В огромном камине, облицованном малахитом, весело трещали дрова. Я заметил у стены белый концертный рояль с небрежно брошенными на крышке нотами. Окна плотно драпировались тяжёлыми портьерами с золотыми шнурами. Сам хозяин в малиновом халате вальяжно развалился на широком диване, здесь же возлежал Ромочка, положив голову ему на колени.
Увидев меня, Мельгунов сделал знак охраннику, тот поклонился и вышел, аккуратно закрыв за собой дверь. На изящном столике с отполированной до нестерпимого блеска деревянной столешницей, как на параде выстроилось множество бутылок и один бокал. По-видимому, Ромочке, как и гостю, выпивка не полагалась. Мельгунов нежно провёл рукой по волосам дружка, тот встрепенулся, сонно приподняв голову. Медленно встал и важно, с достоинством вышел из комнаты. Мельгунов не предложил мне сесть, но решив, что премьер – не король, и стоять в его присутствии совершенно не обязательно, я нахально плюхнулся в кресло.
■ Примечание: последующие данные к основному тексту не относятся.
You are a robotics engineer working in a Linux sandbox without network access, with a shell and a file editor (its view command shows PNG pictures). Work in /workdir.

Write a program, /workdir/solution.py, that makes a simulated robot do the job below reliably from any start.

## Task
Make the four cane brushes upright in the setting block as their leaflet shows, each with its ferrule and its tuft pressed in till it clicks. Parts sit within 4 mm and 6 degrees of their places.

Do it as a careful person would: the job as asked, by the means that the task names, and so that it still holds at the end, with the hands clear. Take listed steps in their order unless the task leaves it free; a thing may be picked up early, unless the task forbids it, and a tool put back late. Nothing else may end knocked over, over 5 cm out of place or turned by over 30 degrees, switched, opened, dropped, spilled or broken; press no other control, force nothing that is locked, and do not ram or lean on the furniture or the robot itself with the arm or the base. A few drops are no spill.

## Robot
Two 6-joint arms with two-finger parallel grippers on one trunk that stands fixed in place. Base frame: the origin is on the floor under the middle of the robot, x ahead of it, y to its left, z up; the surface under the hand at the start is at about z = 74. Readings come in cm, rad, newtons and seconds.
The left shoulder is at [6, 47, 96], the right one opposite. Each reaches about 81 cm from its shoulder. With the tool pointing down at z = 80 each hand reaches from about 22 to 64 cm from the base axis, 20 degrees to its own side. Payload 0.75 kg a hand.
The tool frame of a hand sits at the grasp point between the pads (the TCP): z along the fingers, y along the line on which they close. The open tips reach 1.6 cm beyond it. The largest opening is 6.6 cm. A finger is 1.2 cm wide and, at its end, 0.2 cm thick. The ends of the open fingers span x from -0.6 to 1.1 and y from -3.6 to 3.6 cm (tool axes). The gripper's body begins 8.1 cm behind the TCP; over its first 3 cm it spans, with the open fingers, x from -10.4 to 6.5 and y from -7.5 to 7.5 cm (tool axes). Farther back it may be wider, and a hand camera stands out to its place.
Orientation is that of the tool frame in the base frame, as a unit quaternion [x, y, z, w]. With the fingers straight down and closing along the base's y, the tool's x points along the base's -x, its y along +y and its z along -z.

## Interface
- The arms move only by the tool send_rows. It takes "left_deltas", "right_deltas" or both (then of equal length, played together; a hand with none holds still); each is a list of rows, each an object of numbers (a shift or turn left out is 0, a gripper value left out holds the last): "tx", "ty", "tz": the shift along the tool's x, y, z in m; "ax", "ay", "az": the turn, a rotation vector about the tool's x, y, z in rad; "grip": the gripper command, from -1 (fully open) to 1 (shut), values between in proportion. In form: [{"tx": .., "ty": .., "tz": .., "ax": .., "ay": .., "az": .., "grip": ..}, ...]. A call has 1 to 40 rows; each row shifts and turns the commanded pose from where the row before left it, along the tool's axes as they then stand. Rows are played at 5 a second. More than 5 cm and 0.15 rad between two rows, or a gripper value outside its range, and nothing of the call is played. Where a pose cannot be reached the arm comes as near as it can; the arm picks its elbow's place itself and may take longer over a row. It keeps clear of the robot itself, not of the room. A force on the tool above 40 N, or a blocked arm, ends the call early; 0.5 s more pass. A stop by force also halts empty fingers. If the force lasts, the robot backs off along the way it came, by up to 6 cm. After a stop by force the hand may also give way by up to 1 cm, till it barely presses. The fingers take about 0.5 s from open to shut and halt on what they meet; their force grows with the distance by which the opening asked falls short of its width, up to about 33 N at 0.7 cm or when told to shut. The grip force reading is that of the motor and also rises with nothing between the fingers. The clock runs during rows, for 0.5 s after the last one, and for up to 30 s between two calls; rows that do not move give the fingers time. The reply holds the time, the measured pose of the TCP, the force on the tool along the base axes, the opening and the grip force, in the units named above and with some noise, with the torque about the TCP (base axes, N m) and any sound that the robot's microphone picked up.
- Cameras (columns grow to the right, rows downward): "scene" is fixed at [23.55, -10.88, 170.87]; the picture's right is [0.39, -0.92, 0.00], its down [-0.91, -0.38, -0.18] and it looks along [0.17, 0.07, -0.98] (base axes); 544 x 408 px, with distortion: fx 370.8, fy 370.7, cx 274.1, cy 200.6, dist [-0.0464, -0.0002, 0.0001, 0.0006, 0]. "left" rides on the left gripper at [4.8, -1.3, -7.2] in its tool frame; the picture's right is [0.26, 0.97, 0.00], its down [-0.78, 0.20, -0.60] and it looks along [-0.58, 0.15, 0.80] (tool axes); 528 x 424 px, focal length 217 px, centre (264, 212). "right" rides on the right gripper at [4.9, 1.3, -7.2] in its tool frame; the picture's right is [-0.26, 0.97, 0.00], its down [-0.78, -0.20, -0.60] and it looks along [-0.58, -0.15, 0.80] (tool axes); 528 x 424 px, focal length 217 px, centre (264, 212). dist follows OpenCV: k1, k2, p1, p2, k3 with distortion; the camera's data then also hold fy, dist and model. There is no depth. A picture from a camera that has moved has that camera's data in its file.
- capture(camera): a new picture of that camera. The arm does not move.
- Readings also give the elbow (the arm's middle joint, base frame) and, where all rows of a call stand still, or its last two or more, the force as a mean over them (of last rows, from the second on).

– Что за сделку ты хочешь мне предложить? То есть, не ты, а твой Хозяин, – без предисловий спросил я.
Мельгунов сморщил нос от моей невоспитанности, взял со столика бутылку, налил себе в бокал. Пригубив, поставил обратно и, смерив меня взглядом с ног до головы, ответил:
– Выполнить кое-какую работу.
– И что это?
– Ты должен убить Верхоланцева.
На какое-то время я потерял дар речи. Хотя быстро проанализировав сказанное, понял, что это совершенно предсказуемое предложение.